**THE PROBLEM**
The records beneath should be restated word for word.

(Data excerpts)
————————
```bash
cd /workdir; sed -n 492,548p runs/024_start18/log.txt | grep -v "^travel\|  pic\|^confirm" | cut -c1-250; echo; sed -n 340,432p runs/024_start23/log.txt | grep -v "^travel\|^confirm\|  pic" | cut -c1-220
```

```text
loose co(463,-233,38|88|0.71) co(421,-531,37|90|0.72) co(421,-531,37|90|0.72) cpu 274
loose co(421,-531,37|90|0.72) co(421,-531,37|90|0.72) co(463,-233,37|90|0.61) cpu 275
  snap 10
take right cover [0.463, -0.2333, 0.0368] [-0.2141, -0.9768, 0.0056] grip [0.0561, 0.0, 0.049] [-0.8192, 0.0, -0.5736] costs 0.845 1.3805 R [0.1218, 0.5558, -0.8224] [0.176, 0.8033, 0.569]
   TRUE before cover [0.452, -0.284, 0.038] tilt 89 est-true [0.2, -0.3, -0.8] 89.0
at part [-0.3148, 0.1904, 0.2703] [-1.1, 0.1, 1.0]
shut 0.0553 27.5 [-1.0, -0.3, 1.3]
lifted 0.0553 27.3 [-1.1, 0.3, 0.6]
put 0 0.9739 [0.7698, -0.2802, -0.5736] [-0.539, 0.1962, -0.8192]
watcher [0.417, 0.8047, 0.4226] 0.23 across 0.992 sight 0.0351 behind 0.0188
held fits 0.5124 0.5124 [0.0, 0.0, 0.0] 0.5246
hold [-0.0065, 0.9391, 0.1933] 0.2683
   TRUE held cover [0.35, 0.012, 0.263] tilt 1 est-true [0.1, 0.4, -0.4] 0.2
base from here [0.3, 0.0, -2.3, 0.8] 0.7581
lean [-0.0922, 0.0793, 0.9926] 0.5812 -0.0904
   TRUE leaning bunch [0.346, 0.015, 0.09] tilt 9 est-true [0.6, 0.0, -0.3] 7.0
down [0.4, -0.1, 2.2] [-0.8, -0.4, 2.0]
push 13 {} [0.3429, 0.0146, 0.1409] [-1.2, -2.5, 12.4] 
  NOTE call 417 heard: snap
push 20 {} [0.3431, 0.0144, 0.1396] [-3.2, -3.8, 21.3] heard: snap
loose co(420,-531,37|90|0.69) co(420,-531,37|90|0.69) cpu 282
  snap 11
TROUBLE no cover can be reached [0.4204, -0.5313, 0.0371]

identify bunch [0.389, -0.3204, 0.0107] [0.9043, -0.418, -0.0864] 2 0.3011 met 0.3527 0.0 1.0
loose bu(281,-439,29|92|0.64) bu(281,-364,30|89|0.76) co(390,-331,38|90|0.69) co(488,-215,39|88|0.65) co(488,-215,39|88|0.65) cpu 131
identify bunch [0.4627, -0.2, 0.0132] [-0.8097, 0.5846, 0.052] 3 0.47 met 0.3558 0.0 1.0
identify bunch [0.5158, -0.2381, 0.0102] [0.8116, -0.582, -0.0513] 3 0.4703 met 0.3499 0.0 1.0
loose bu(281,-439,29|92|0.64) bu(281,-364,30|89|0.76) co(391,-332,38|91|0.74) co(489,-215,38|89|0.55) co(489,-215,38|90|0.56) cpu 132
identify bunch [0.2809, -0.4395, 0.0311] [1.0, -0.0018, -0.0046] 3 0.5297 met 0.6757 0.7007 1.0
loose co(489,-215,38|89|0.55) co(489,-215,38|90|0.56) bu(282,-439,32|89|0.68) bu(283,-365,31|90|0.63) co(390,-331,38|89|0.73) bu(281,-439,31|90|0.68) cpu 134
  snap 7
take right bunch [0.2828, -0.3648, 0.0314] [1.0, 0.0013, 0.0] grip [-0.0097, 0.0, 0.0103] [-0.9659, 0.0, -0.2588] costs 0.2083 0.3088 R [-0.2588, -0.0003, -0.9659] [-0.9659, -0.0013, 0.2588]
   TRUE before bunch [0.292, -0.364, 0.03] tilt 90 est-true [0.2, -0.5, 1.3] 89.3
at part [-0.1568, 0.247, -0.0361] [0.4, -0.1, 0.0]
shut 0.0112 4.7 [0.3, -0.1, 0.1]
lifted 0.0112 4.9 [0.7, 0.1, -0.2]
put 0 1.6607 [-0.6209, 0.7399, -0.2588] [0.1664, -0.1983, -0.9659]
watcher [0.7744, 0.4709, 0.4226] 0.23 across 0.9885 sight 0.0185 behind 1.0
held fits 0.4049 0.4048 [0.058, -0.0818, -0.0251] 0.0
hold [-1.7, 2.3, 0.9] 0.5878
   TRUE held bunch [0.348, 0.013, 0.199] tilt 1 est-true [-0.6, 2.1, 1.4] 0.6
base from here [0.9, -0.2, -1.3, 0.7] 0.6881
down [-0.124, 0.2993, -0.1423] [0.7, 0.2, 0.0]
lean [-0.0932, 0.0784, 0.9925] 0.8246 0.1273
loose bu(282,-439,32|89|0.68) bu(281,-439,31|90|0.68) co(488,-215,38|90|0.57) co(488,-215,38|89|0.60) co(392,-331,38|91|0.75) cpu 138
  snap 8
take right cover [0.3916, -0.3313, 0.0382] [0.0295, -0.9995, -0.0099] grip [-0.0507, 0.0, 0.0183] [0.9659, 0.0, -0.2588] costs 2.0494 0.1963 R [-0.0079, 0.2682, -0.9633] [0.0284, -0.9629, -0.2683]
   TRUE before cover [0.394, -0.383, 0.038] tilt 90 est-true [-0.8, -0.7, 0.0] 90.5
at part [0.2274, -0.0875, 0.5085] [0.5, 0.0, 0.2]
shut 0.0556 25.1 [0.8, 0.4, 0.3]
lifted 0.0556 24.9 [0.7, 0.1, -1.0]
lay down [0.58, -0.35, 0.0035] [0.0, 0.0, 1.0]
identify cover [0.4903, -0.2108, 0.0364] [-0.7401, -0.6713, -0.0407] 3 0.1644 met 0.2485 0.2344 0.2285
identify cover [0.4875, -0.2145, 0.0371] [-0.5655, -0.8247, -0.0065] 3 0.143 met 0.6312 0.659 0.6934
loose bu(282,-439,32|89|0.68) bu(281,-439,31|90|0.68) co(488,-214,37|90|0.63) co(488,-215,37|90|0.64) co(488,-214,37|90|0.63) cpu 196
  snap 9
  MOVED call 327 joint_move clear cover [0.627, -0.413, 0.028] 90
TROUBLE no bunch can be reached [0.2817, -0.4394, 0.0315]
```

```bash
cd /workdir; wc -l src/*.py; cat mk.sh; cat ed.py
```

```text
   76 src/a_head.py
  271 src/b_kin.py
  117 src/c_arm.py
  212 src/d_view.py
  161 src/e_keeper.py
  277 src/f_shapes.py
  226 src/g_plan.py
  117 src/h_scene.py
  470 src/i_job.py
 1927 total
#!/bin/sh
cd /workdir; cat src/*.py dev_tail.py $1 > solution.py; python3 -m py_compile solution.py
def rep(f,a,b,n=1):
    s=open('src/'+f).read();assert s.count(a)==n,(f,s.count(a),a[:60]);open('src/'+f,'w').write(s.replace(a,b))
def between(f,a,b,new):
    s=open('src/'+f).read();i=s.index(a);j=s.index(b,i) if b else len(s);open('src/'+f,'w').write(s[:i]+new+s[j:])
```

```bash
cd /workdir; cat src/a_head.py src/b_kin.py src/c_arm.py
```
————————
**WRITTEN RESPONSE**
```bash
cd /workdir; sed -n 492,548p runs/024_start18/log.txt | grep -v "^travel\|  pic\|^confirm" | cut -c1-250; echo; sed -n 340,432p runs/024_start23/log.txt | grep -v "^travel\|^confirm\|  pic" | cut -c1-220
```

```text
loose co(463,-233,38|88|0.71) co(421,-531,37|90|0.72) co(421,-531,37|90|0.72) cpu 274
loose co(421,-531,37|90|0.72) co(421,-531,37|90|0.72) co(463,-233,37|90|0.61) cpu 275
  snap 10
take right cover [0.463, -0.2333, 0.0368] [-0.2141, -0.9768, 0.0056] grip [0.0561, 0.0, 0.049] [-0.8192, 0.0, -0.5736] costs 0.845 1.3805 R [0.1218, 0.5558, -0.8224] [0.176, 0.8033, 0.569]
   TRUE before cover [0.452, -0.284, 0.038] tilt 89 est-true [0.2, -0.3, -0.8] 89.0
at part [-0.3148, 0.1904, 0.2703] [-1.1, 0.1, 1.0]
shut 0.0553 27.5 [-1.0, -0.3, 1.3]
lifted 0.0553 27.3 [-1.1, 0.3, 0.6]
put 0 0.9739 [0.7698, -0.2802, -0.5736] [-0.539, 0.1962, -0.8192]
watcher [0.417, 0.8047, 0.4226] 0.23 across 0.992 sight 0.0351 behind 0.0188
held fits 0.5124 0.5124 [0.0, 0.0, 0.0] 0.5246
hold [-0.0065, 0.9391, 0.1933] 0.2683
   TRUE held cover [0.35, 0.012, 0.263] tilt 1 est-true [0.1, 0.4, -0.4] 0.2
base from here [0.3, 0.0, -2.3, 0.8] 0.7581
lean [-0.0922, 0.0793, 0.9926] 0.5812 -0.0904
   TRUE leaning bunch [0.346, 0.015, 0.09] tilt 9 est-true [0.6, 0.0, -0.3] 7.0
down [0.4, -0.1, 2.2] [-0.8, -0.4, 2.0]
push 13 {} [0.3429, 0.0146, 0.1409] [-1.2, -2.5, 12.4] 
  NOTE call 417 heard: snap
push 20 {} [0.3431, 0.0144, 0.1396] [-3.2, -3.8, 21.3] heard: snap
loose co(420,-531,37|90|0.69) co(420,-531,37|90|0.69) cpu 282
  snap 11
TROUBLE no cover can be reached [0.4204, -0.5313, 0.0371]

identify bunch [0.389, -0.3204, 0.0107] [0.9043, -0.418, -0.0864] 2 0.3011 met 0.3527 0.0 1.0
loose bu(281,-439,29|92|0.64) bu(281,-364,30|89|0.76) co(390,-331,38|90|0.69) co(488,-215,39|88|0.65) co(488,-215,39|88|0.65) cpu 131
identify bunch [0.4627, -0.2, 0.0132] [-0.8097, 0.5846, 0.052] 3 0.47 met 0.3558 0.0 1.0
identify bunch [0.5158, -0.2381, 0.0102] [0.8116, -0.582, -0.0513] 3 0.4703 met 0.3499 0.0 1.0
loose bu(281,-439,29|92|0.64) bu(281,-364,30|89|0.76) co(391,-332,38|91|0.74) co(489,-215,38|89|0.55) co(489,-215,38|90|0.56) cpu 132
identify bunch [0.2809, -0.4395, 0.0311] [1.0, -0.0018, -0.0046] 3 0.5297 met 0.6757 0.7007 1.0
loose co(489,-215,38|89|0.55) co(489,-215,38|90|0.56) bu(282,-439,32|89|0.68) bu(283,-365,31|90|0.63) co(390,-331,38|89|0.73) bu(281,-439,31|90|0.68) cpu 134
  snap 7
take right bunch [0.2828, -0.3648, 0.0314] [1.0, 0.0013, 0.0] grip [-0.0097, 0.0, 0.0103] [-0.9659, 0.0, -0.2588] costs 0.2083 0.3088 R [-0.2588, -0.0003, -0.9659] [-0.9659, -0.0013, 0.2588]
   TRUE before bunch [0.292, -0.364, 0.03] tilt 90 est-true [0.2, -0.5, 1.3] 89.3
at part [-0.1568, 0.247, -0.0361] [0.4, -0.1, 0.0]
shut 0.0112 4.7 [0.3, -0.1, 0.1]
lifted 0.0112 4.9 [0.7, 0.1, -0.2]
put 0 1.6607 [-0.6209, 0.7399, -0.2588] [0.1664, -0.1983, -0.9659]
watcher [0.7744, 0.4709, 0.4226] 0.23 across 0.9885 sight 0.0185 behind 1.0
held fits 0.4049 0.4048 [0.058, -0.0818, -0.0251] 0.0
hold [-1.7, 2.3, 0.9] 0.5878
   TRUE held bunch [0.348, 0.013, 0.199] tilt 1 est-true [-0.6, 2.1, 1.4] 0.6
base from here [0.9, -0.2, -1.3, 0.7] 0.6881
down [-0.124, 0.2993, -0.1423] [0.7, 0.2, 0.0]
lean [-0.0932, 0.0784, 0.9925] 0.8246 0.1273
loose bu(282,-439,32|89|0.68) bu(281,-439,31|90|0.68) co(488,-215,38|90|0.57) co(488,-215,38|89|0.60) co(392,-331,38|91|0.75) cpu 138
  snap 8
take right cover [0.3916, -0.3313, 0.0382] [0.0295, -0.9995, -0.0099] grip [-0.0507, 0.0, 0.0183] [0.9659, 0.0, -0.2588] costs 2.0494 0.1963 R [-0.0079, 0.2682, -0.9633] [0.0284, -0.9629, -0.2683]
   TRUE before cover [0.394, -0.383, 0.038] tilt 90 est-true [-0.8, -0.7, 0.0] 90.5
at part [0.2274, -0.0875, 0.5085] [0.5, 0.0, 0.2]
shut 0.0556 25.1 [0.8, 0.4, 0.3]
lifted 0.0556 24.9 [0.7, 0.1, -1.0]
lay down [0.58, -0.35, 0.0035] [0.0, 0.0, 1.0]
identify cover [0.4903, -0.2108, 0.0364] [-0.7401, -0.6713, -0.0407] 3 0.1644 met 0.2485 0.2344 0.2285
identify cover [0.4875, -0.2145, 0.0371] [-0.5655, -0.8247, -0.0065] 3 0.143 met 0.6312 0.659 0.6934
loose bu(282,-439,32|89|0.68) bu(281,-439,31|90|0.68) co(488,-214,37|90|0.63) co(488,-215,37|90|0.64) co(488,-214,37|90|0.63) cpu 196
  snap 9
  MOVED call 327 joint_move clear cover [0.627, -0.413, 0.028] 90
TROUBLE no bunch can be reached [0.2817, -0.4394, 0.0315]
```

```bash
cd /workdir; wc -l src/*.py; cat mk.sh; cat ed.py
```

```text
   76 src/a_head.py
  271 src/b_kin.py
  117 src/c_arm.py
  212 src/d_view.py
  161 src/e_keeper.py
  277 src/f_shapes.py
  226 src/g_plan.py
  117 src/h_scene.py
  470 src/i_job.py
 1927 total
#!/bin/sh
cd /workdir; cat src/*.py dev_tail.py $1 > solution.py; python3 -m py_compile solution.py
def rep(f,a,b,n=1):
    s=open('src/'+f).read();assert s.count(a)==n,(f,s.count(a),a[:60]);open('src/'+f,'w').write(s.replace(a,b))
def between(f,a,b,new):
    s=open('src/'+f).read();i=s.index(a);j=s.index(b,i) if b else len(s);open('src/'+f,'w').write(s[:i]+new+s[j:])
```

```bash
cd /workdir; cat src/a_head.py src/b_kin.py src/c_arm.py
```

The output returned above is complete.